Picturing the Planets
Society Meeting
Thursday, 9th August 2018 (19:45 - 22:00)
Venue: swmcmeet
"Picturing the Planets"
The planets - literally, from the Greek, "wanderers" in the night sky - have been the subject of study throughout the course of human history. Before the era of street lighting, the patterns of stars in the night sky, and the fact that a few of the brightest "stars" did not stay in these fixed patterns but instead moved across the sky over the course of the year, would have been very noticeable to anyone who spent much time outside after dark. Many cultures embedded the movement of the planets into religion, calendars or astrological predictions, and developed quite sophisticated models for describing their motions, but it was not until the ancient Greeks that anyone seems to have tried to produce a physical model, as opposed to a set of mathematical formulae. In this talk I will try to explain how our picture of the planetary system has changed over the course of human history, and why it still remains a live subject of research today.
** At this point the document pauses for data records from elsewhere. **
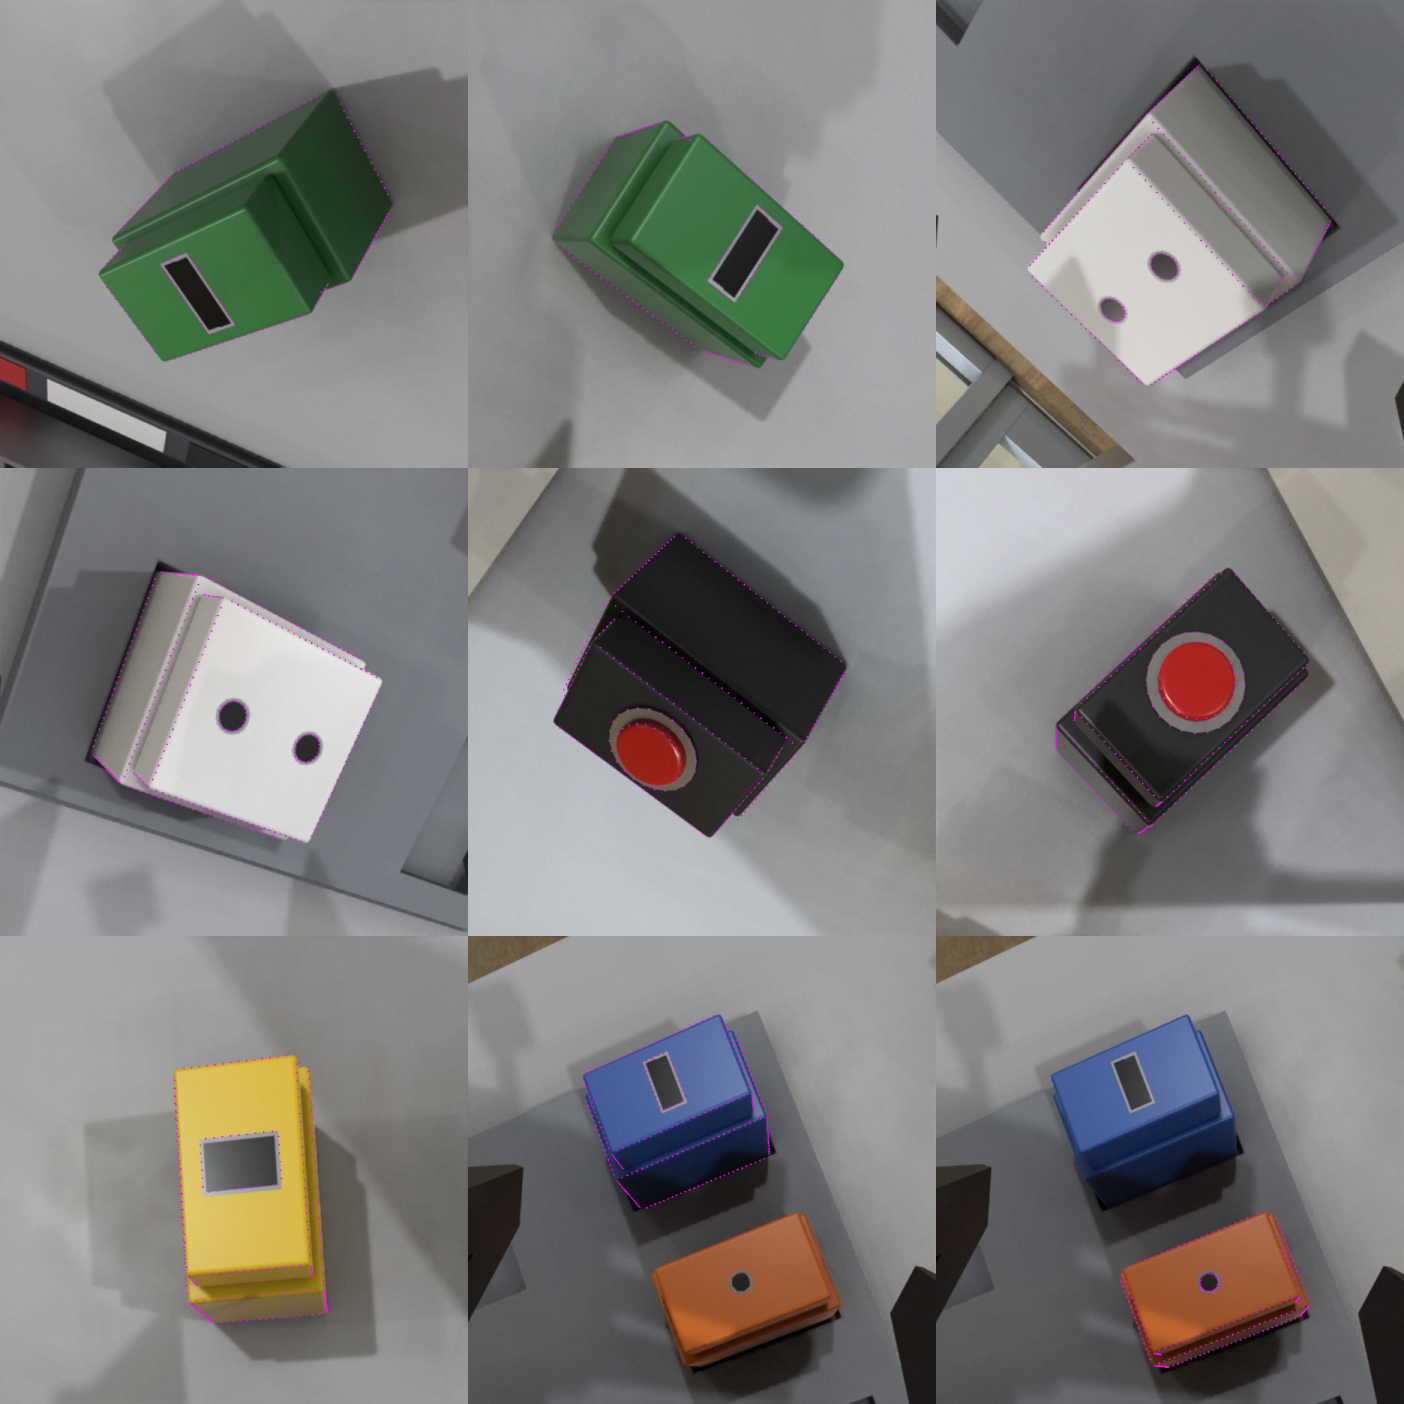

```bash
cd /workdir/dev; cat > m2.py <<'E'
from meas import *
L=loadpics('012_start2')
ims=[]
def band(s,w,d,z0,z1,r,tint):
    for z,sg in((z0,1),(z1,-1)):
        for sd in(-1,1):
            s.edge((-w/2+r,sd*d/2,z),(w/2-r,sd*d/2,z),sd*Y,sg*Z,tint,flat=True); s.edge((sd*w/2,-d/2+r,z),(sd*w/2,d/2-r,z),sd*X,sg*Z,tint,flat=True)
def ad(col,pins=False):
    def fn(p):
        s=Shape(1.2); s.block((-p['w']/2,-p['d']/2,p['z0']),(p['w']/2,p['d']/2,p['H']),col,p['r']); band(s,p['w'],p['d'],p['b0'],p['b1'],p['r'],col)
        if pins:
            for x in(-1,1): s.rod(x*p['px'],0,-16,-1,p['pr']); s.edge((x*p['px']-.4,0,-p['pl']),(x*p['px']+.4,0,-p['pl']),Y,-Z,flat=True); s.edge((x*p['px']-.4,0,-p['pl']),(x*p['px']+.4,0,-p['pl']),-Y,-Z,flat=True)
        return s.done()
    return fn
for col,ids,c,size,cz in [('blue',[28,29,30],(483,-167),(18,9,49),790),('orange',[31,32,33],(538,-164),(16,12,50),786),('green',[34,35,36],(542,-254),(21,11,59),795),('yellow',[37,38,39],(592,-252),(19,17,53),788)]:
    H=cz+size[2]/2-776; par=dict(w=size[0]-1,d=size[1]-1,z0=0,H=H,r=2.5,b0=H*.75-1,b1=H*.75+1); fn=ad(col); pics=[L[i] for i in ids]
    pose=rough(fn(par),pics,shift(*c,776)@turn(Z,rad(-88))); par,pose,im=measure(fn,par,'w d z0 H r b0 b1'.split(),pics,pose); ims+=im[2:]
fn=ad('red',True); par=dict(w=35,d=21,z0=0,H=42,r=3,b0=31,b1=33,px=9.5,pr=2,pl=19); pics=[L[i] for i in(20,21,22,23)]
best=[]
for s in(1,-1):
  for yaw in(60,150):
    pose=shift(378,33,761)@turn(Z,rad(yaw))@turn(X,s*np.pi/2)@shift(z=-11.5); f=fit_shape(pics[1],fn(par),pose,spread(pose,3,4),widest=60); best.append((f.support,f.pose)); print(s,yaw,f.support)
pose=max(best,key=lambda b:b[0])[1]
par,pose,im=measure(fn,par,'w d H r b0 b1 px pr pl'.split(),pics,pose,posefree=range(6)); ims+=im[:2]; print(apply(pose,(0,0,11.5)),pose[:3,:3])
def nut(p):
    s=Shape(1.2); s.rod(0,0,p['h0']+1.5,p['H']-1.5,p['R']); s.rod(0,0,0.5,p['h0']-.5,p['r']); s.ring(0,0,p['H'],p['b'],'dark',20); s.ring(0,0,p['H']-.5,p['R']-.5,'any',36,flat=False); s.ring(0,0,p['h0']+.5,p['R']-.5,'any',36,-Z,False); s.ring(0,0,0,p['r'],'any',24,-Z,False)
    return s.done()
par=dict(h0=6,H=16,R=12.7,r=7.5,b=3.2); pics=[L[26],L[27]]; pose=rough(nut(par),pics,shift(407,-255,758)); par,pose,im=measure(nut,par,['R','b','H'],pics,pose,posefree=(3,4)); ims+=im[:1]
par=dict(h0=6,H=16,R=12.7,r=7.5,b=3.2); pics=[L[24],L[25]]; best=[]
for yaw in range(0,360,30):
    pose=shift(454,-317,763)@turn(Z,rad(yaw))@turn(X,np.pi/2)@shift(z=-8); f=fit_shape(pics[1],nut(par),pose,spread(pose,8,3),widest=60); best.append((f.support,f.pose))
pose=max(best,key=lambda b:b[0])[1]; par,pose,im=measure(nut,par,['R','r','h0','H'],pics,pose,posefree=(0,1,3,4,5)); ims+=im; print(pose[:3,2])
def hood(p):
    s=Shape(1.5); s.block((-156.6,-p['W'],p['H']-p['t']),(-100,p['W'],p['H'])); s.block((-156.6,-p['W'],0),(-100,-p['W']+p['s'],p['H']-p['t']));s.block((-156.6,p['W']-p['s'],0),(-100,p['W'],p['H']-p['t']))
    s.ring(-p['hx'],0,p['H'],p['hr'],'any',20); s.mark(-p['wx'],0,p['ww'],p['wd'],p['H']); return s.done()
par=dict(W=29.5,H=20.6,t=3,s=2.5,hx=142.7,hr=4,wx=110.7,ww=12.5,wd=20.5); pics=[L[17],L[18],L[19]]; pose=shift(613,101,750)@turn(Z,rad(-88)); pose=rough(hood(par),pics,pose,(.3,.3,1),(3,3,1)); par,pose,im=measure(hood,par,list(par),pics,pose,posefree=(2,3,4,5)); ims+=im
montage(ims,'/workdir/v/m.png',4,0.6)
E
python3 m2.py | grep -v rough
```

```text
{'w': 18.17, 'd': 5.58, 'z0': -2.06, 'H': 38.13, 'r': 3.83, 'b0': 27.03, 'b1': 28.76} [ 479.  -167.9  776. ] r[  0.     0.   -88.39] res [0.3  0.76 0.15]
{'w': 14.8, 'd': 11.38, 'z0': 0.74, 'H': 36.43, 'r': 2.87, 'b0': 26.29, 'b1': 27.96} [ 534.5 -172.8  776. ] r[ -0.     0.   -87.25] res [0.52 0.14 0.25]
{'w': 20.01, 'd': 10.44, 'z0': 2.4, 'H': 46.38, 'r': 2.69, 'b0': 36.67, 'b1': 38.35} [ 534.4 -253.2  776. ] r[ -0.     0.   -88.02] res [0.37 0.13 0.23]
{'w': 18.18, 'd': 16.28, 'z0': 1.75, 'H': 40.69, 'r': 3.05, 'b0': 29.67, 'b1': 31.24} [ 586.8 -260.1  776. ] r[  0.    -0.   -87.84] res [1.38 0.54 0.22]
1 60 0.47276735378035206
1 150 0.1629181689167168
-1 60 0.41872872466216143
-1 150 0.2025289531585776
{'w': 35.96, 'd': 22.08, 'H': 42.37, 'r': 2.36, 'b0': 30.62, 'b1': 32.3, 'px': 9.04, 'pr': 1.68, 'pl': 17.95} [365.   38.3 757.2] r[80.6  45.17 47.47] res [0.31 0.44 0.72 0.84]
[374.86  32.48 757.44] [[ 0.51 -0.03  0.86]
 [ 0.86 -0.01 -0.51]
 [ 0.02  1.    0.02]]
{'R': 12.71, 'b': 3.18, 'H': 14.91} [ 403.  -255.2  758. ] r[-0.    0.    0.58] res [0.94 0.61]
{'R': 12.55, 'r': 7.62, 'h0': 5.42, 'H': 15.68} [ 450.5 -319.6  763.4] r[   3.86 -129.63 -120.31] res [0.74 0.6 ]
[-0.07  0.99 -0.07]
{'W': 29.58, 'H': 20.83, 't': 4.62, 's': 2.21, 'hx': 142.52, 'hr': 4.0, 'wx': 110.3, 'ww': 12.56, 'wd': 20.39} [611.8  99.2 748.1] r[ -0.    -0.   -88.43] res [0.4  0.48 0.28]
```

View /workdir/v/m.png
Speaker: Dr. Susan Cartwright
Dr Susan Cartwright graduated from Glasgow University with a BSc in Astronomy and Natural Philosophy (Physics, to most people - but if Natural Philosophy was good enough for Newton it was good enough for Glasgow!).
She then did a PhD in particle physics, also at Glasgow, and worked in Hamburg, Germany and San Francisco before arriving in Sheffield in 1989. She is currently working on neutrino oscillations with the T2K experiment in Japan(which, incidentally, doesn't have any evidence that neutrinos travel faster than light - though it does have evidence that accelerators don't much like earthquakes).